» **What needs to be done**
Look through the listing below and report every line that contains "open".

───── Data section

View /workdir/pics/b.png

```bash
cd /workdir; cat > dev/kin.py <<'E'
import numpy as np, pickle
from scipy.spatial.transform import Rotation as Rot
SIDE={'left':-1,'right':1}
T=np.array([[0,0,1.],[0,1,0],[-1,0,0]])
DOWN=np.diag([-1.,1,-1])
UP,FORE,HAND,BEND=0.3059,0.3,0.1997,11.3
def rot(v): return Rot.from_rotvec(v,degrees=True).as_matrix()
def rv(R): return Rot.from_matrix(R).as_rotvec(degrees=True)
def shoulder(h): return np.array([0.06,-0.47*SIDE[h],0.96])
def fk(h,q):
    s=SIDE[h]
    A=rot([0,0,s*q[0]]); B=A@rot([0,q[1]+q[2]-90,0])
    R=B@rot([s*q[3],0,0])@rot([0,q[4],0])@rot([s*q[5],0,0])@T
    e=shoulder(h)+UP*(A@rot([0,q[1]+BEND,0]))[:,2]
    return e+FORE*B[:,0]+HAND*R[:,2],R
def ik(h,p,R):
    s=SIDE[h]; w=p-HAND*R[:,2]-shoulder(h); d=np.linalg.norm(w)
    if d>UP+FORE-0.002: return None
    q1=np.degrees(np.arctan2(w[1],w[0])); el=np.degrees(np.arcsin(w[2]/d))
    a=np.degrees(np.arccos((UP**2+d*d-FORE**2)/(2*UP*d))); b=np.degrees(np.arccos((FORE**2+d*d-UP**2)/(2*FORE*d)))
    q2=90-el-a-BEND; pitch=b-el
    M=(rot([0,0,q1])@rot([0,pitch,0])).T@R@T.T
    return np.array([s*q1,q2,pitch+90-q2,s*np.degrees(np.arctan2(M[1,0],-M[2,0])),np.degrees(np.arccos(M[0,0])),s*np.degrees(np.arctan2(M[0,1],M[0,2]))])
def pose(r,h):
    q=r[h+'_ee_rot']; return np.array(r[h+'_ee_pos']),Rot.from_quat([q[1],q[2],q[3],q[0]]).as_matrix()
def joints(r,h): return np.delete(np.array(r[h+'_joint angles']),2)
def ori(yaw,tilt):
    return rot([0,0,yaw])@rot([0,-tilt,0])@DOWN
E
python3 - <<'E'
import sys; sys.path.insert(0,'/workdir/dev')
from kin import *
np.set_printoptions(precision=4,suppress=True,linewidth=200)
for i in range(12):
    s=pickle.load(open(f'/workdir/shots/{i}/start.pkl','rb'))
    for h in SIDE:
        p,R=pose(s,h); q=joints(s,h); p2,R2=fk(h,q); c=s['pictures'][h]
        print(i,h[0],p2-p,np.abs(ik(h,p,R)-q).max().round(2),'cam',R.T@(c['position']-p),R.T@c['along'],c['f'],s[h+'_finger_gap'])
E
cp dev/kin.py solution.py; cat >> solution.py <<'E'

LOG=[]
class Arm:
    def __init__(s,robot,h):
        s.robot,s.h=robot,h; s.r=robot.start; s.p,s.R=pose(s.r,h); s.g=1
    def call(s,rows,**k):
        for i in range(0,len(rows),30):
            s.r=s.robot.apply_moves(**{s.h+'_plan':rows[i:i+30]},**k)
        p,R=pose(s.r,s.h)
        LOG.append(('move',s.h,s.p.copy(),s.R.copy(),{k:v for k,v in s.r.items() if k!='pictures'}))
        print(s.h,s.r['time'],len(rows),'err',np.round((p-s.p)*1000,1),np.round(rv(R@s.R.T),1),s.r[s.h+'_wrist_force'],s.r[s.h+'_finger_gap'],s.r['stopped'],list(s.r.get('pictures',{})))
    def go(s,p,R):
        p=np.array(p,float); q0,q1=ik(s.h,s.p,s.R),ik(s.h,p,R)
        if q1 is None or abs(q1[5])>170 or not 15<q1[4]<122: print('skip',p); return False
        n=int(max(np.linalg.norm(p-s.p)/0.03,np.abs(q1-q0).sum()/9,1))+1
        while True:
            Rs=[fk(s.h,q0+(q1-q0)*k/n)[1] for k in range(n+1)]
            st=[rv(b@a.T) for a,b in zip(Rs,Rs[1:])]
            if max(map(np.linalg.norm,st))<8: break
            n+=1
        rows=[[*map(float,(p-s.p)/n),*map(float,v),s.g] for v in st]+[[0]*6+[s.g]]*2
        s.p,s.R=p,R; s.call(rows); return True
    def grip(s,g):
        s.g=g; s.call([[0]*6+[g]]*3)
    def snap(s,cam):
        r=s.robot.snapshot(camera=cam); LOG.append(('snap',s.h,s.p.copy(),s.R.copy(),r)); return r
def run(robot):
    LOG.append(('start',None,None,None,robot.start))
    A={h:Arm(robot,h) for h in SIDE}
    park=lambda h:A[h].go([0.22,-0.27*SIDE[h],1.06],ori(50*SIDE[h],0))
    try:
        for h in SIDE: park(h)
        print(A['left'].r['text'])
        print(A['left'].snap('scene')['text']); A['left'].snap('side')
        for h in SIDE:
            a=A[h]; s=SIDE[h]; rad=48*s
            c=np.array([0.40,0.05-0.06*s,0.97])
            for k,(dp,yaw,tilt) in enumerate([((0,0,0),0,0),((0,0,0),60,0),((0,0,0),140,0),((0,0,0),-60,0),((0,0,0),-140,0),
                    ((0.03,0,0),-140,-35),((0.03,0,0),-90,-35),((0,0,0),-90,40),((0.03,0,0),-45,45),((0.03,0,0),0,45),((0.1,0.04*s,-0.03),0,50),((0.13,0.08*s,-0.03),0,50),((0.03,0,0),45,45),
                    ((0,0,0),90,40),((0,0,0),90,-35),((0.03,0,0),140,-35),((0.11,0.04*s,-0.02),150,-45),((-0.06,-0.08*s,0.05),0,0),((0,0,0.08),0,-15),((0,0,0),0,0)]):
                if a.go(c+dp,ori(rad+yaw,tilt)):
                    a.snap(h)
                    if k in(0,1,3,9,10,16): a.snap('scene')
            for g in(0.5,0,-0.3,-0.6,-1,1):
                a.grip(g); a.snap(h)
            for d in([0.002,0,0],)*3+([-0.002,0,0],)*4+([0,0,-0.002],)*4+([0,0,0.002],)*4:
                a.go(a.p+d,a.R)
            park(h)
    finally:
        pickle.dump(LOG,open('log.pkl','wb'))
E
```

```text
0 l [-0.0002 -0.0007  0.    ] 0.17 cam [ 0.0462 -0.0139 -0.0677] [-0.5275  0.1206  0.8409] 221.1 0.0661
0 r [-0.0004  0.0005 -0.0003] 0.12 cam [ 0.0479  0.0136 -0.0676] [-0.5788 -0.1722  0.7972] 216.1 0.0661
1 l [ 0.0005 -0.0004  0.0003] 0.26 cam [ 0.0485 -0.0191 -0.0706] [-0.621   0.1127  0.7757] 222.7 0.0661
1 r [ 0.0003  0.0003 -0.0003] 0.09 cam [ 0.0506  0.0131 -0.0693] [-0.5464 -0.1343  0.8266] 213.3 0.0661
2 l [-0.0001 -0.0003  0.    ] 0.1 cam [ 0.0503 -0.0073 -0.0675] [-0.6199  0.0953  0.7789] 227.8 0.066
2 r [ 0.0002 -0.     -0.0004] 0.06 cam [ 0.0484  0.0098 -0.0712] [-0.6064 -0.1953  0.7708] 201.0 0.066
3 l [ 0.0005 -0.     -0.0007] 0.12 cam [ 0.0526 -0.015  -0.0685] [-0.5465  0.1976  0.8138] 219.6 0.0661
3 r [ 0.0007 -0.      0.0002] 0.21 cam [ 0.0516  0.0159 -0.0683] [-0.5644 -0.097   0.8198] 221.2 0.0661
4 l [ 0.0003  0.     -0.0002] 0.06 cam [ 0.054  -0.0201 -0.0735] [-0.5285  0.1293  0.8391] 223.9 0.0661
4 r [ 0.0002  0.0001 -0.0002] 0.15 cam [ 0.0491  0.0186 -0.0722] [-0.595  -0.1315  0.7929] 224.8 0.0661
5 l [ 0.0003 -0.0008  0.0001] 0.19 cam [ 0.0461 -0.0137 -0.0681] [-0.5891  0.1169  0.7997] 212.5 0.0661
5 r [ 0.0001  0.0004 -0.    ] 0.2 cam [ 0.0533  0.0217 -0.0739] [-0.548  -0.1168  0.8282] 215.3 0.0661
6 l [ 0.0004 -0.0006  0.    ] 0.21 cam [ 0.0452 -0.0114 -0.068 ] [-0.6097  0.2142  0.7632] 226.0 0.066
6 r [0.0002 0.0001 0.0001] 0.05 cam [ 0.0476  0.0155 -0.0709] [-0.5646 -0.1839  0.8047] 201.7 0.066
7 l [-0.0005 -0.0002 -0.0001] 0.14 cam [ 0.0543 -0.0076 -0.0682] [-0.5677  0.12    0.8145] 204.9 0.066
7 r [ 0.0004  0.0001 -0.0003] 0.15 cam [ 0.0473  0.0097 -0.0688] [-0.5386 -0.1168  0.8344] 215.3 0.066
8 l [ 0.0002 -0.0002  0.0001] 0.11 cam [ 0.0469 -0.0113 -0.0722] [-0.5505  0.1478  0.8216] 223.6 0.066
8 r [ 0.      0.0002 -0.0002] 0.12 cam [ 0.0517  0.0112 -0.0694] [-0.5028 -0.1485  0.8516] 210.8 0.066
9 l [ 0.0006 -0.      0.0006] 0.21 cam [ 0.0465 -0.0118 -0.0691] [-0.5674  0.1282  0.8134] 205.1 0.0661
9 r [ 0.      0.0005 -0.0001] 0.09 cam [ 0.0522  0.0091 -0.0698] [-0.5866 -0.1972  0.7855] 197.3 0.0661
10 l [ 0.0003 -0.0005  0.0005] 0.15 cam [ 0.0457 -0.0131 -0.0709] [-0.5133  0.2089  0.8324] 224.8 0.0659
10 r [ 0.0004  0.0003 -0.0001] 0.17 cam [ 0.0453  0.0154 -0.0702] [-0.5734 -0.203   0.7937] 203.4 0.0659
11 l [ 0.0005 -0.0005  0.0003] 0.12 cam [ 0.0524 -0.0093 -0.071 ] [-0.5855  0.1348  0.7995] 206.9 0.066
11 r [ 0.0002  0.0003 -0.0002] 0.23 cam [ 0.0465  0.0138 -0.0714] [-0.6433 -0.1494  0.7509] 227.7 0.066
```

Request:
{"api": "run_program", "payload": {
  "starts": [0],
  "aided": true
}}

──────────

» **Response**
    s=pickle.load(open(f'/workdir/shots/{i}/start.pkl','rb'))
        pickle.dump(LOG,open('log.pkl','wb'))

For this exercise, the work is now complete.